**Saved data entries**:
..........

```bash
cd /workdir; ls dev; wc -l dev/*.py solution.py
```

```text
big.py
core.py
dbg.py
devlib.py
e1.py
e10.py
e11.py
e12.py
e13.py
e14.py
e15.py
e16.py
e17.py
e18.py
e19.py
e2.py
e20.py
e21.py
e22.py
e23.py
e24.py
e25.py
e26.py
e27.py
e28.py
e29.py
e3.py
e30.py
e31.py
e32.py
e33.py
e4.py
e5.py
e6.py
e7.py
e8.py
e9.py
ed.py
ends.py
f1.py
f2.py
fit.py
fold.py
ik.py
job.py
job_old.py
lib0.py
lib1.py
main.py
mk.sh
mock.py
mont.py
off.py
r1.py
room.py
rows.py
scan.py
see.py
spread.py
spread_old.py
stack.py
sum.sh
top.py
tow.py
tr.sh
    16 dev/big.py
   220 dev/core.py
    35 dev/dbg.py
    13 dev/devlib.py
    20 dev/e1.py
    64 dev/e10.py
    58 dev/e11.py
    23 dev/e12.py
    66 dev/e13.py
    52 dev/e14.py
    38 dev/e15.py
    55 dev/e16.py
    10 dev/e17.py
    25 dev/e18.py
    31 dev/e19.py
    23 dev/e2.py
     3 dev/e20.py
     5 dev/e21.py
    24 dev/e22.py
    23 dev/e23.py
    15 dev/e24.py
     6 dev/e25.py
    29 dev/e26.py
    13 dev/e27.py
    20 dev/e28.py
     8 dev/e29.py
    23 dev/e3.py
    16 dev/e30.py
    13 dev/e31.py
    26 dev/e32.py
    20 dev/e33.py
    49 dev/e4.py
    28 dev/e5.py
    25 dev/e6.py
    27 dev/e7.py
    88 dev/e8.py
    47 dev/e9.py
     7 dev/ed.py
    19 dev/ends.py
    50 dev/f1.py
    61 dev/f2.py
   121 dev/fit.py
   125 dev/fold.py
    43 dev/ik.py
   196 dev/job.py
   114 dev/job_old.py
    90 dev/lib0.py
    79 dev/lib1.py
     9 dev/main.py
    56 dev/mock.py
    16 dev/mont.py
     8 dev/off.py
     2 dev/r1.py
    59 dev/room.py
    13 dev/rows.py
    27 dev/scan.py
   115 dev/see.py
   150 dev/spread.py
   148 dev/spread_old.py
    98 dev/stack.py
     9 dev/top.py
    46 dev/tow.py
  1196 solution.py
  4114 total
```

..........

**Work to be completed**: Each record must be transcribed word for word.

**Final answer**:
```bash
cd /workdir; ls dev; wc -l dev/*.py solution.py
```

```text
big.py
core.py
dbg.py
devlib.py
e1.py
e10.py
e11.py
e12.py
e13.py
e14.py
e15.py
e16.py
e17.py
e18.py
e19.py
e2.py
e20.py
e21.py
e22.py
e23.py
e24.py
e25.py
e26.py
e27.py
e28.py
e29.py
e3.py
e30.py
e31.py
e32.py
e33.py
e4.py
e5.py
e6.py
e7.py
e8.py
e9.py
ed.py
ends.py
f1.py
f2.py
fit.py
fold.py
ik.py
job.py
job_old.py
lib0.py
lib1.py
main.py
mk.sh
mock.py
mont.py
off.py
r1.py
room.py
rows.py
scan.py
see.py
spread.py
spread_old.py
stack.py
sum.sh
top.py
tow.py
tr.sh
    16 dev/big.py
   220 dev/core.py
    35 dev/dbg.py
    13 dev/devlib.py
    20 dev/e1.py
    64 dev/e10.py
    58 dev/e11.py
    23 dev/e12.py
    66 dev/e13.py
    52 dev/e14.py
    38 dev/e15.py
    55 dev/e16.py
    10 dev/e17.py
    25 dev/e18.py
    31 dev/e19.py
    23 dev/e2.py
     3 dev/e20.py
     5 dev/e21.py
    24 dev/e22.py
    23 dev/e23.py
    15 dev/e24.py
     6 dev/e25.py
    29 dev/e26.py
    13 dev/e27.py
    20 dev/e28.py
     8 dev/e29.py
    23 dev/e3.py
    16 dev/e30.py
    13 dev/e31.py
    26 dev/e32.py
    20 dev/e33.py
    49 dev/e4.py
    28 dev/e5.py
    25 dev/e6.py
    27 dev/e7.py
    88 dev/e8.py
    47 dev/e9.py
     7 dev/ed.py
    19 dev/ends.py
    50 dev/f1.py
    61 dev/f2.py
   121 dev/fit.py
   125 dev/fold.py
    43 dev/ik.py
   196 dev/job.py
   114 dev/job_old.py
    90 dev/lib0.py
    79 dev/lib1.py
     9 dev/main.py
    56 dev/mock.py
    16 dev/mont.py
     8 dev/off.py
     2 dev/r1.py
    59 dev/room.py
    13 dev/rows.py
    27 dev/scan.py
   115 dev/see.py
   150 dev/spread.py
   148 dev/spread_old.py
    98 dev/stack.py
     9 dev/top.py
    46 dev/tow.py
  1196 solution.py
  4114 total
```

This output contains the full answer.